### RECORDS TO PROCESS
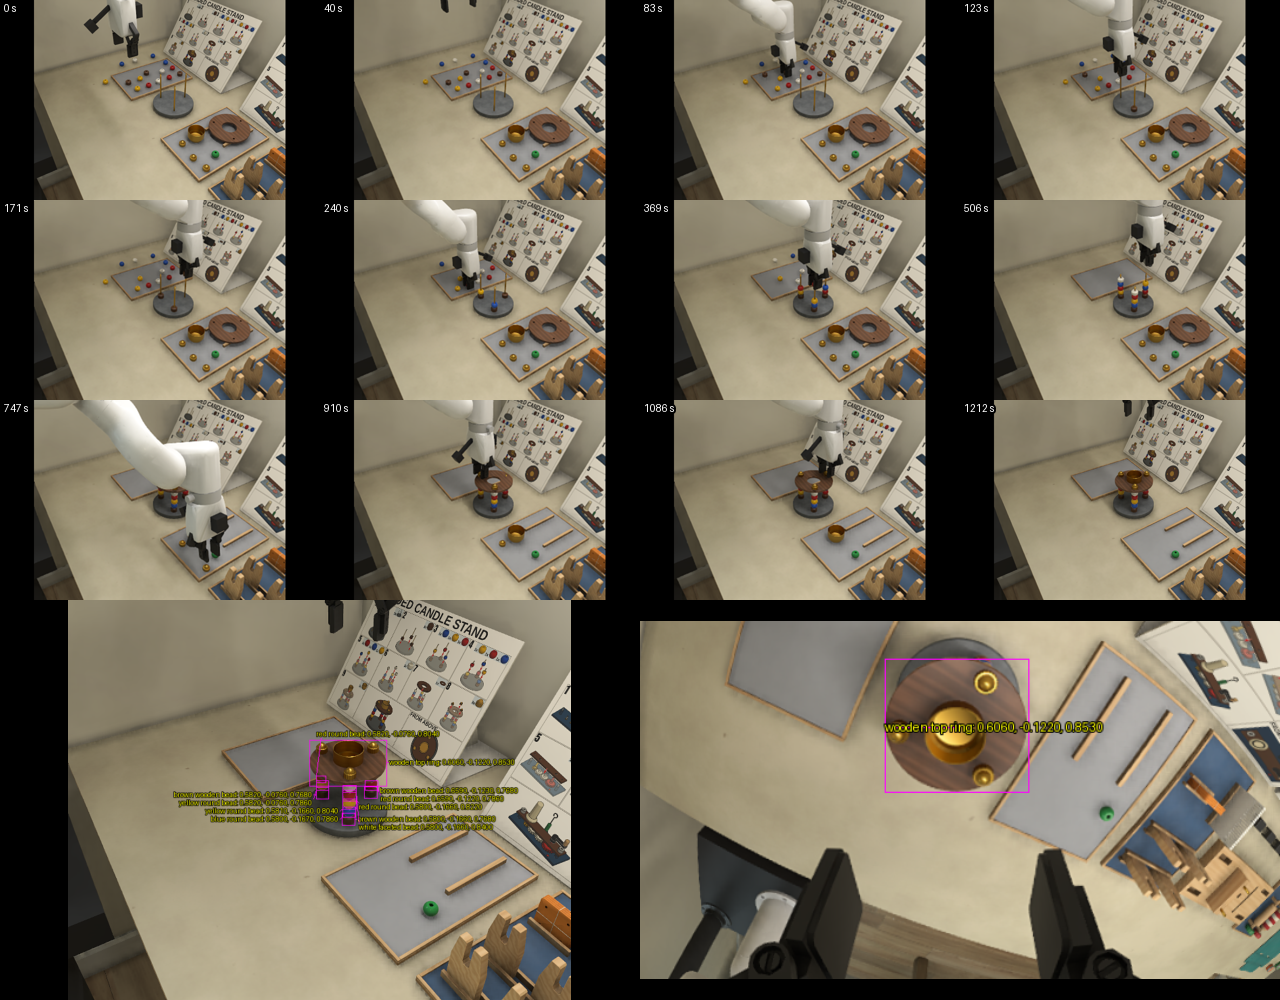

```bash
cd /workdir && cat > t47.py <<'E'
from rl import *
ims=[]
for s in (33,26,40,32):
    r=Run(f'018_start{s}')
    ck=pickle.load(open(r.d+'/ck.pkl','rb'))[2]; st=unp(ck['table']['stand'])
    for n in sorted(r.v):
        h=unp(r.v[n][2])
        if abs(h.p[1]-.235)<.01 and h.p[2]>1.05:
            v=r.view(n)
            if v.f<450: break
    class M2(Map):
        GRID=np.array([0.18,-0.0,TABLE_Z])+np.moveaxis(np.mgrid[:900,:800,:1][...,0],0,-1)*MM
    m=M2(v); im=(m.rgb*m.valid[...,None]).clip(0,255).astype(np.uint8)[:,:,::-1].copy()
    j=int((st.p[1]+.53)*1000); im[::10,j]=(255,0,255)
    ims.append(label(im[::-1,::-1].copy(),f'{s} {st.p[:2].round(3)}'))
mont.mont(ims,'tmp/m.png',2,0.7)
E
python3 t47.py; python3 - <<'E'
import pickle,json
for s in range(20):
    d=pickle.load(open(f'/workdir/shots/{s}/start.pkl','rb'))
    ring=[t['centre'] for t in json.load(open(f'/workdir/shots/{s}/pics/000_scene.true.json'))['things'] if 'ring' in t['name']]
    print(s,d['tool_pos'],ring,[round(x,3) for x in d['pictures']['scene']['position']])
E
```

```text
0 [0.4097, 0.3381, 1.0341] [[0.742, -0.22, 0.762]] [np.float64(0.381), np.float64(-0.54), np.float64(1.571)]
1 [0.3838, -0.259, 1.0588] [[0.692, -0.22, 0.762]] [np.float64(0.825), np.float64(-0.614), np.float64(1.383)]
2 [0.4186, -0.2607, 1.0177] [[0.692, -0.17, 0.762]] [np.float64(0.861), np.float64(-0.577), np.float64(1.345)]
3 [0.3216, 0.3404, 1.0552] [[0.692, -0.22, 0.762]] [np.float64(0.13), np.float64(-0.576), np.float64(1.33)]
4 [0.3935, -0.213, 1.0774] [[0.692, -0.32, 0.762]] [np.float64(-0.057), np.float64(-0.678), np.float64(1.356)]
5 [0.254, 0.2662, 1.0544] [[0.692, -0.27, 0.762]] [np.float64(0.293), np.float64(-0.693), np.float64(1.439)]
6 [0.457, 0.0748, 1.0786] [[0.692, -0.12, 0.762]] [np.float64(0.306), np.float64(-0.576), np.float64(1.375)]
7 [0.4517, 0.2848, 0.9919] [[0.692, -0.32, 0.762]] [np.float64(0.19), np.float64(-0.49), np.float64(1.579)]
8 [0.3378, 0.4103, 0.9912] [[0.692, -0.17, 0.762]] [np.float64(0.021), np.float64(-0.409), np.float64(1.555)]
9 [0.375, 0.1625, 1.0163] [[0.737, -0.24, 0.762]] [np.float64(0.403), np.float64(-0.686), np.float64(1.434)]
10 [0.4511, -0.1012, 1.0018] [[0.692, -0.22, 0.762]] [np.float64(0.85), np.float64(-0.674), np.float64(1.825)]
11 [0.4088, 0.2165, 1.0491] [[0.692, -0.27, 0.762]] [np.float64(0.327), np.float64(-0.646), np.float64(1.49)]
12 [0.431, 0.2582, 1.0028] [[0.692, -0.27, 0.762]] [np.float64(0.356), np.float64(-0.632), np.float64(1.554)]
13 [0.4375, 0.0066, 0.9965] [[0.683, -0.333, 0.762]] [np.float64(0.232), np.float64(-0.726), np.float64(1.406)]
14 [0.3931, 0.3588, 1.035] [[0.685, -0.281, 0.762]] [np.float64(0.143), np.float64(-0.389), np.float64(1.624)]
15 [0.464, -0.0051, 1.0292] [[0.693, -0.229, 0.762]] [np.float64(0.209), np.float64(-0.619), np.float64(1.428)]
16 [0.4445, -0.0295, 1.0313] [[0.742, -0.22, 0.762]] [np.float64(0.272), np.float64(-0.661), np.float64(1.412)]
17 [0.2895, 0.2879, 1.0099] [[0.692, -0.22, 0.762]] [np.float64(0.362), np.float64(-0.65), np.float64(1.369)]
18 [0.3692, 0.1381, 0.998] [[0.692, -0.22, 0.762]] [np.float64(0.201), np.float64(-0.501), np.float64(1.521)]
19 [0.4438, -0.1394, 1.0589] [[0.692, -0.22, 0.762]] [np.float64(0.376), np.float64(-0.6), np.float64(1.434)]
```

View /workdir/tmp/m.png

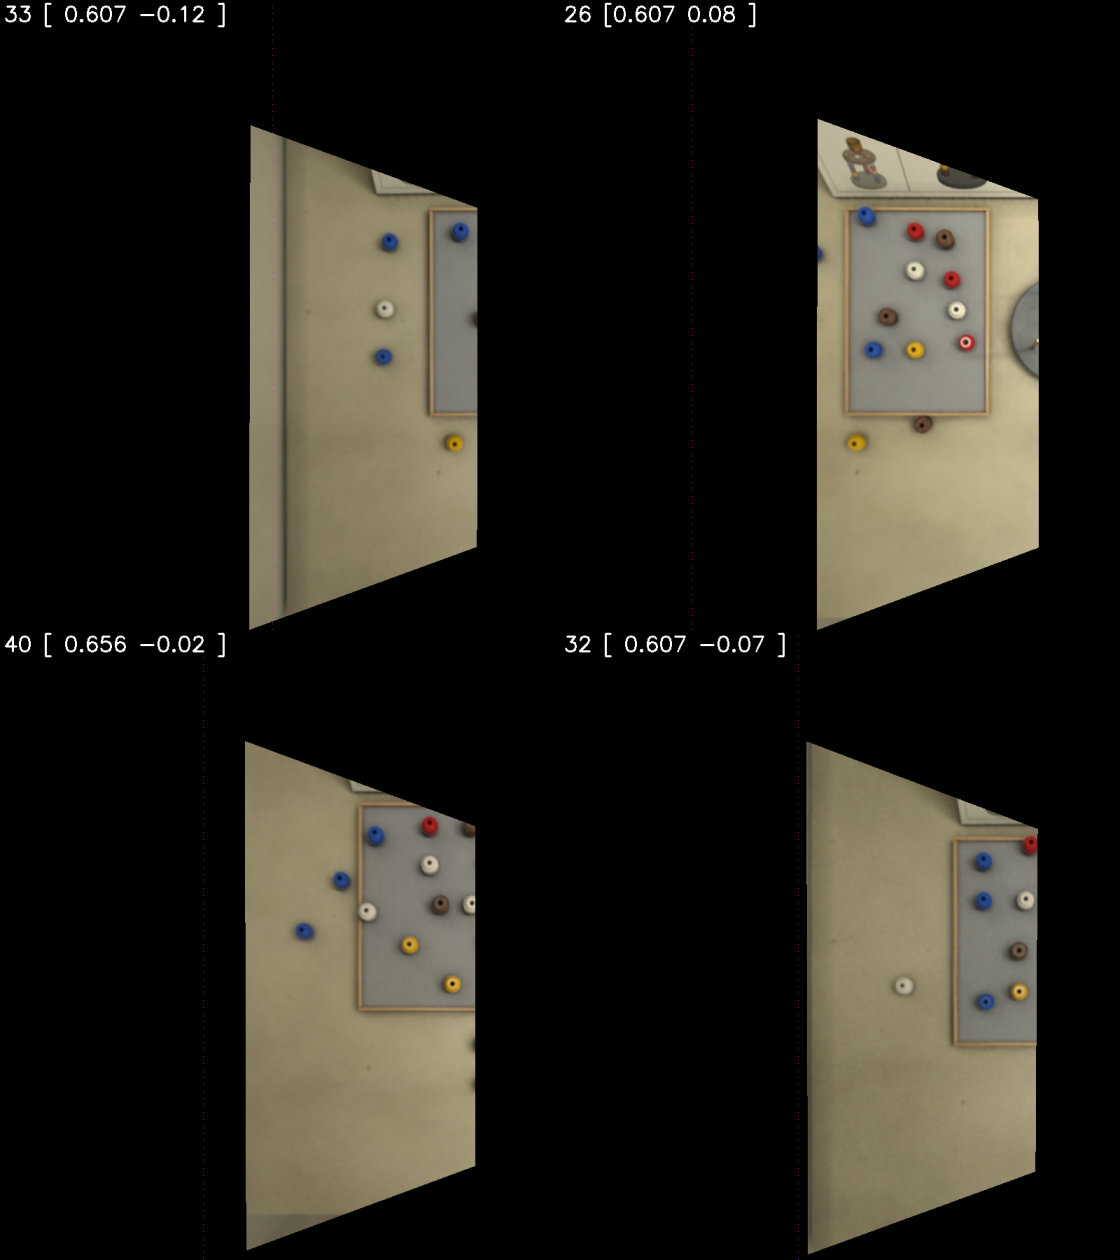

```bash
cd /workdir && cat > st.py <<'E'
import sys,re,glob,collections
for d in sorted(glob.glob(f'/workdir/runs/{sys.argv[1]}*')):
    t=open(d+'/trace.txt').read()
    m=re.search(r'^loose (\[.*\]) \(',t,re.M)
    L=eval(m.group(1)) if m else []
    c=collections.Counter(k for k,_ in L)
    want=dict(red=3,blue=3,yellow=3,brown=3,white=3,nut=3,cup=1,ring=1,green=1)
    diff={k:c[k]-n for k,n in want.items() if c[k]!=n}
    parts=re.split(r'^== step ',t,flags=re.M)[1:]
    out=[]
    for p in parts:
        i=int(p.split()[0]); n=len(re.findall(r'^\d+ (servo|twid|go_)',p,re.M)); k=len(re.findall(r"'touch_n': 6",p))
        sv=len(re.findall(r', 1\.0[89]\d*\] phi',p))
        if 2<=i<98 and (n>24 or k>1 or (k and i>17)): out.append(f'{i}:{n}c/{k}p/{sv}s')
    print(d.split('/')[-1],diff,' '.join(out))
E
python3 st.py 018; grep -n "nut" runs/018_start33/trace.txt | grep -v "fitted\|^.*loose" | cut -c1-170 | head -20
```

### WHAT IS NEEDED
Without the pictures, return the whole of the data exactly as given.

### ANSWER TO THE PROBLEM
```bash
cd /workdir && cat > t47.py <<'E'
from rl import *
ims=[]
for s in (33,26,40,32):
    r=Run(f'018_start{s}')
    ck=pickle.load(open(r.d+'/ck.pkl','rb'))[2]; st=unp(ck['table']['stand'])
    for n in sorted(r.v):
        h=unp(r.v[n][2])
        if abs(h.p[1]-.235)<.01 and h.p[2]>1.05:
            v=r.view(n)
            if v.f<450: break
    class M2(Map):
        GRID=np.array([0.18,-0.0,TABLE_Z])+np.moveaxis(np.mgrid[:900,:800,:1][...,0],0,-1)*MM
    m=M2(v); im=(m.rgb*m.valid[...,None]).clip(0,255).astype(np.uint8)[:,:,::-1].copy()
    j=int((st.p[1]+.53)*1000); im[::10,j]=(255,0,255)
    ims.append(label(im[::-1,::-1].copy(),f'{s} {st.p[:2].round(3)}'))
mont.mont(ims,'tmp/m.png',2,0.7)
E
python3 t47.py; python3 - <<'E'
import pickle,json
for s in range(20):
    d=pickle.load(open(f'/workdir/shots/{s}/start.pkl','rb'))
    ring=[t['centre'] for t in json.load(open(f'/workdir/shots/{s}/pics/000_scene.true.json'))['things'] if 'ring' in t['name']]
    print(s,d['tool_pos'],ring,[round(x,3) for x in d['pictures']['scene']['position']])
E
```

```text
0 [0.4097, 0.3381, 1.0341] [[0.742, -0.22, 0.762]] [np.float64(0.381), np.float64(-0.54), np.float64(1.571)]
1 [0.3838, -0.259, 1.0588] [[0.692, -0.22, 0.762]] [np.float64(0.825), np.float64(-0.614), np.float64(1.383)]
2 [0.4186, -0.2607, 1.0177] [[0.692, -0.17, 0.762]] [np.float64(0.861), np.float64(-0.577), np.float64(1.345)]
3 [0.3216, 0.3404, 1.0552] [[0.692, -0.22, 0.762]] [np.float64(0.13), np.float64(-0.576), np.float64(1.33)]
4 [0.3935, -0.213, 1.0774] [[0.692, -0.32, 0.762]] [np.float64(-0.057), np.float64(-0.678), np.float64(1.356)]
5 [0.254, 0.2662, 1.0544] [[0.692, -0.27, 0.762]] [np.float64(0.293), np.float64(-0.693), np.float64(1.439)]
6 [0.457, 0.0748, 1.0786] [[0.692, -0.12, 0.762]] [np.float64(0.306), np.float64(-0.576), np.float64(1.375)]
7 [0.4517, 0.2848, 0.9919] [[0.692, -0.32, 0.762]] [np.float64(0.19), np.float64(-0.49), np.float64(1.579)]
8 [0.3378, 0.4103, 0.9912] [[0.692, -0.17, 0.762]] [np.float64(0.021), np.float64(-0.409), np.float64(1.555)]
9 [0.375, 0.1625, 1.0163] [[0.737, -0.24, 0.762]] [np.float64(0.403), np.float64(-0.686), np.float64(1.434)]
10 [0.4511, -0.1012, 1.0018] [[0.692, -0.22, 0.762]] [np.float64(0.85), np.float64(-0.674), np.float64(1.825)]
11 [0.4088, 0.2165, 1.0491] [[0.692, -0.27, 0.762]] [np.float64(0.327), np.float64(-0.646), np.float64(1.49)]
12 [0.431, 0.2582, 1.0028] [[0.692, -0.27, 0.762]] [np.float64(0.356), np.float64(-0.632), np.float64(1.554)]
13 [0.4375, 0.0066, 0.9965] [[0.683, -0.333, 0.762]] [np.float64(0.232), np.float64(-0.726), np.float64(1.406)]
14 [0.3931, 0.3588, 1.035] [[0.685, -0.281, 0.762]] [np.float64(0.143), np.float64(-0.389), np.float64(1.624)]
15 [0.464, -0.0051, 1.0292] [[0.693, -0.229, 0.762]] [np.float64(0.209), np.float64(-0.619), np.float64(1.428)]
16 [0.4445, -0.0295, 1.0313] [[0.742, -0.22, 0.762]] [np.float64(0.272), np.float64(-0.661), np.float64(1.412)]
17 [0.2895, 0.2879, 1.0099] [[0.692, -0.22, 0.762]] [np.float64(0.362), np.float64(-0.65), np.float64(1.369)]
18 [0.3692, 0.1381, 0.998] [[0.692, -0.22, 0.762]] [np.float64(0.201), np.float64(-0.501), np.float64(1.521)]
19 [0.4438, -0.1394, 1.0589] [[0.692, -0.22, 0.762]] [np.float64(0.376), np.float64(-0.6), np.float64(1.434)]
```

View /workdir/tmp/m.png


```bash
cd /workdir && cat > st.py <<'E'
import sys,re,glob,collections
for d in sorted(glob.glob(f'/workdir/runs/{sys.argv[1]}*')):
    t=open(d+'/trace.txt').read()
    m=re.search(r'^loose (\[.*\]) \(',t,re.M)
    L=eval(m.group(1)) if m else []
    c=collections.Counter(k for k,_ in L)
    want=dict(red=3,blue=3,yellow=3,brown=3,white=3,nut=3,cup=1,ring=1,green=1)
    diff={k:c[k]-n for k,n in want.items() if c[k]!=n}
    parts=re.split(r'^== step ',t,flags=re.M)[1:]
    out=[]
    for p in parts:
        i=int(p.split()[0]); n=len(re.findall(r'^\d+ (servo|twid|go_)',p,re.M)); k=len(re.findall(r"'touch_n': 6",p))
        sv=len(re.findall(r', 1\.0[89]\d*\] phi',p))
        if 2<=i<98 and (n>24 or k>1 or (k and i>17)): out.append(f'{i}:{n}c/{k}p/{sv}s')
    print(d.split('/')[-1],diff,' '.join(out))
E
python3 st.py 018; grep -n "nut" runs/018_start33/trace.txt | grep -v "fitted\|^.*loose" | cut -c1-170 | head -20
```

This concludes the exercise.